Does Islam Oppress Women? – Women Rights in Islam

does islam oppress women

Does Islam Oppress Women? – How Islam Treats Women

In answering this question, we must differentiate between the teachings of Islam and the practice of some Muslims. Although some Muslim cultures oppress women, it often reflects local customs that are inconsistent, if not contrary to Islamic teachings. Islam expects its adherents to uphold the rights of women, to protect their social status and prevent their degradation in every way. Islam further holds that women are equal to men in their origin, their humanity, their honor and their accountability before God.

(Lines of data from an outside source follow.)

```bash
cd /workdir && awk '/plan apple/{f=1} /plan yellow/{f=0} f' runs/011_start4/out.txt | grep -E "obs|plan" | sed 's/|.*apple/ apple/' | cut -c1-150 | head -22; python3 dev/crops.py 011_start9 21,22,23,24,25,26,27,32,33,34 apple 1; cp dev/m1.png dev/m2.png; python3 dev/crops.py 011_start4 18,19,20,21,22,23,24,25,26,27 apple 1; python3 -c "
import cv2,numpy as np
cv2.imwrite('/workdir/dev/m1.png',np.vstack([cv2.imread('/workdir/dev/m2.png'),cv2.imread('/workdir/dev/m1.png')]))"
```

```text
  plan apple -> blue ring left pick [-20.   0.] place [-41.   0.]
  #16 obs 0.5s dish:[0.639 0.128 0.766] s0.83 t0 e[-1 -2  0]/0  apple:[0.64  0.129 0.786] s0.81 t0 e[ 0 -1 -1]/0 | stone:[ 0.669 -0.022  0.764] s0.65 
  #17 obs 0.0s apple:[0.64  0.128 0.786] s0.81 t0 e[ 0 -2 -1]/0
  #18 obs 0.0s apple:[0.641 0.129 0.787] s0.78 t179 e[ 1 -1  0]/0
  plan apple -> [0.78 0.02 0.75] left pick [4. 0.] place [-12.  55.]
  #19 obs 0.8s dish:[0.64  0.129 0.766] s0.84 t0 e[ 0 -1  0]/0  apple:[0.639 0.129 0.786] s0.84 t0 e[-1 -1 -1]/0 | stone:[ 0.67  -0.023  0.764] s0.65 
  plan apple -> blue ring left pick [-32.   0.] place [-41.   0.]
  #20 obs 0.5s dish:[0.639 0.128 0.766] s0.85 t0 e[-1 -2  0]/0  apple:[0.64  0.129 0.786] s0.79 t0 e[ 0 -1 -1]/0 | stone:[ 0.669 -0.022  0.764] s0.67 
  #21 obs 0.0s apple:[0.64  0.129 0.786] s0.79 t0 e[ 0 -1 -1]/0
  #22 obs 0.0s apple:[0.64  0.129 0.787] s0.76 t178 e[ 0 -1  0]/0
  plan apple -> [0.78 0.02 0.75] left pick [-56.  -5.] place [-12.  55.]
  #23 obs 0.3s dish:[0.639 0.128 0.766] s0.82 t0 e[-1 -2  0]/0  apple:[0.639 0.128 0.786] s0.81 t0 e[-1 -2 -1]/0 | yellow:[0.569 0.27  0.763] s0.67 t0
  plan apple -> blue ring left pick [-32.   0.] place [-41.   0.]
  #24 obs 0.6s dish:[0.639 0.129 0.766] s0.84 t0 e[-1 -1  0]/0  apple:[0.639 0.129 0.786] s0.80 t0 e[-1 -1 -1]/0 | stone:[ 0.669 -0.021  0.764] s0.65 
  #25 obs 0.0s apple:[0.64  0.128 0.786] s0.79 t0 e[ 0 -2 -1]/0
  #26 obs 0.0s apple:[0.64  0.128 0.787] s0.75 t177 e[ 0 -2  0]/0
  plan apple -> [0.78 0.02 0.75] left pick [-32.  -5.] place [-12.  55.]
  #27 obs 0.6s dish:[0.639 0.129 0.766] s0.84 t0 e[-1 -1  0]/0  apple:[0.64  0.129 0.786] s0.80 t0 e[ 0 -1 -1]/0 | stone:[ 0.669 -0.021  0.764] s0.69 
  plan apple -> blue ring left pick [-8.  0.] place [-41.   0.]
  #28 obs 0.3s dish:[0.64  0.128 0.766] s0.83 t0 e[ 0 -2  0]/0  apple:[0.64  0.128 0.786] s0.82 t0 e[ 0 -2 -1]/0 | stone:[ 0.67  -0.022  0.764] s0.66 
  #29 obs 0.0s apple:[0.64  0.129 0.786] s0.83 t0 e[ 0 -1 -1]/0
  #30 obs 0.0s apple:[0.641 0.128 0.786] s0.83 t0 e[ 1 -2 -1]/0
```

Also read: Islamic beliefs

Today, Western societies have actually demoted women to sex objects. The United States of America is one of the leading advocates of the so-called “women’s liberation” movement. Ironically, it also has one of the highest rates of sexual assault and rape in the world. According to an FBI report, in the year 1990, an average of 1756 rapes were commied in the US every single day.

The idea that Islam treats women as second class citizens worth half a man is nothing but a myth. Islam elevated the status of women over 1,400 years ago by declaring them the sisters of men, giving them the right to education to the highest level, the right to choose a husband, the right to end an unhappy marriage, the right to inheritance, in general, the rights of a full citizen of the state. Not only material and physical rights, but those of kindness and consideration are equally specified and significant in Islamic law.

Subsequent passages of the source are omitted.